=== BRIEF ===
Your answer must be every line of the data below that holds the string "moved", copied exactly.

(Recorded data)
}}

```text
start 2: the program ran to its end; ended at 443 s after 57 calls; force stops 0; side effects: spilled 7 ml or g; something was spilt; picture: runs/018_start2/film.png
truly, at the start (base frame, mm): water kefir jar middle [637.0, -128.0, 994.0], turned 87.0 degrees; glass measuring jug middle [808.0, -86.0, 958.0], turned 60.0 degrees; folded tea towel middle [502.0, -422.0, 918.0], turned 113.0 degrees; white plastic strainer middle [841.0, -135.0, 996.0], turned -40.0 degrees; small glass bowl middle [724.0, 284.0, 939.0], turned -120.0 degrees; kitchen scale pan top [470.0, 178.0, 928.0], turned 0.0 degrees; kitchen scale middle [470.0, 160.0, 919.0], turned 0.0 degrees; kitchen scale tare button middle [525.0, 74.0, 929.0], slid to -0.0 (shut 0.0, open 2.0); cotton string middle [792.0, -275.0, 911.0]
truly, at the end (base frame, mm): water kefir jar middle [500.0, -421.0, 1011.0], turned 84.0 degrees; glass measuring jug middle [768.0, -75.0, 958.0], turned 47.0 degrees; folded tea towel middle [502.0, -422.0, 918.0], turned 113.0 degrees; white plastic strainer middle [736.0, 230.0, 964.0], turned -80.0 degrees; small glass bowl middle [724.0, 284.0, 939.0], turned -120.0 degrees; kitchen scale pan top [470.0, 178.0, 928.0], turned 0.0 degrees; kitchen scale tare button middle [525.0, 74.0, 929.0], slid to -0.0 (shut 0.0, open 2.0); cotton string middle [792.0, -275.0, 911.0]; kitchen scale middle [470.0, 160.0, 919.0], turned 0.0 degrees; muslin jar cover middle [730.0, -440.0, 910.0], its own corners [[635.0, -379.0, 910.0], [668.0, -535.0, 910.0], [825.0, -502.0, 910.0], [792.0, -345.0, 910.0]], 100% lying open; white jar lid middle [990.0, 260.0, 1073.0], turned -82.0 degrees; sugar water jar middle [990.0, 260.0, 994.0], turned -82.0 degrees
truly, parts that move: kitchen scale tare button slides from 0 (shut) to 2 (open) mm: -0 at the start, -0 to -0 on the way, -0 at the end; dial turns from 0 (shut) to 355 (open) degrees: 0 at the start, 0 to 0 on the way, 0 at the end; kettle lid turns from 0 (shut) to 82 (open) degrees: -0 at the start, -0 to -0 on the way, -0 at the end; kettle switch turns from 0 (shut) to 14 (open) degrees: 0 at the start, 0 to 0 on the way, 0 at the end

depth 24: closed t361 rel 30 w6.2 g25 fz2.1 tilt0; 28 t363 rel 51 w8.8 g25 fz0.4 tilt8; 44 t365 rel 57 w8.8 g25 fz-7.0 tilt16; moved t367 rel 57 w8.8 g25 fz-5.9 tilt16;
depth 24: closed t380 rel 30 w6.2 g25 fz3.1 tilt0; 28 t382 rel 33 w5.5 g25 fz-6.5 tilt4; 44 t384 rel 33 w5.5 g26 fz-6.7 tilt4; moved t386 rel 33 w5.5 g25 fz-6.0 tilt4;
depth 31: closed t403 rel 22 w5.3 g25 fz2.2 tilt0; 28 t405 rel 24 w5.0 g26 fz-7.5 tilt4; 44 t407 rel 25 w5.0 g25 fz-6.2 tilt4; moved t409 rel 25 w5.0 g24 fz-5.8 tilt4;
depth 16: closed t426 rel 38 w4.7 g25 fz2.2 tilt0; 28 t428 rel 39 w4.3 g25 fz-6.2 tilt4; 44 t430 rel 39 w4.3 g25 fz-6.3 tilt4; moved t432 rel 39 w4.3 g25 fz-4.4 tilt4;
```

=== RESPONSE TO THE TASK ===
depth 24: closed t361 rel 30 w6.2 g25 fz2.1 tilt0; 28 t363 rel 51 w8.8 g25 fz0.4 tilt8; 44 t365 rel 57 w8.8 g25 fz-7.0 tilt16; moved t367 rel 57 w8.8 g25 fz-5.9 tilt16;
depth 24: closed t380 rel 30 w6.2 g25 fz3.1 tilt0; 28 t382 rel 33 w5.5 g25 fz-6.5 tilt4; 44 t384 rel 33 w5.5 g26 fz-6.7 tilt4; moved t386 rel 33 w5.5 g25 fz-6.0 tilt4;
depth 31: closed t403 rel 22 w5.3 g25 fz2.2 tilt0; 28 t405 rel 24 w5.0 g26 fz-7.5 tilt4; 44 t407 rel 25 w5.0 g25 fz-6.2 tilt4; moved t409 rel 25 w5.0 g24 fz-5.8 tilt4;
depth 16: closed t426 rel 38 w4.7 g25 fz2.2 tilt0; 28 t428 rel 39 w4.3 g25 fz-6.2 tilt4; 44 t430 rel 39 w4.3 g25 fz-6.3 tilt4; moved t432 rel 39 w4.3 g25 fz-4.4 tilt4;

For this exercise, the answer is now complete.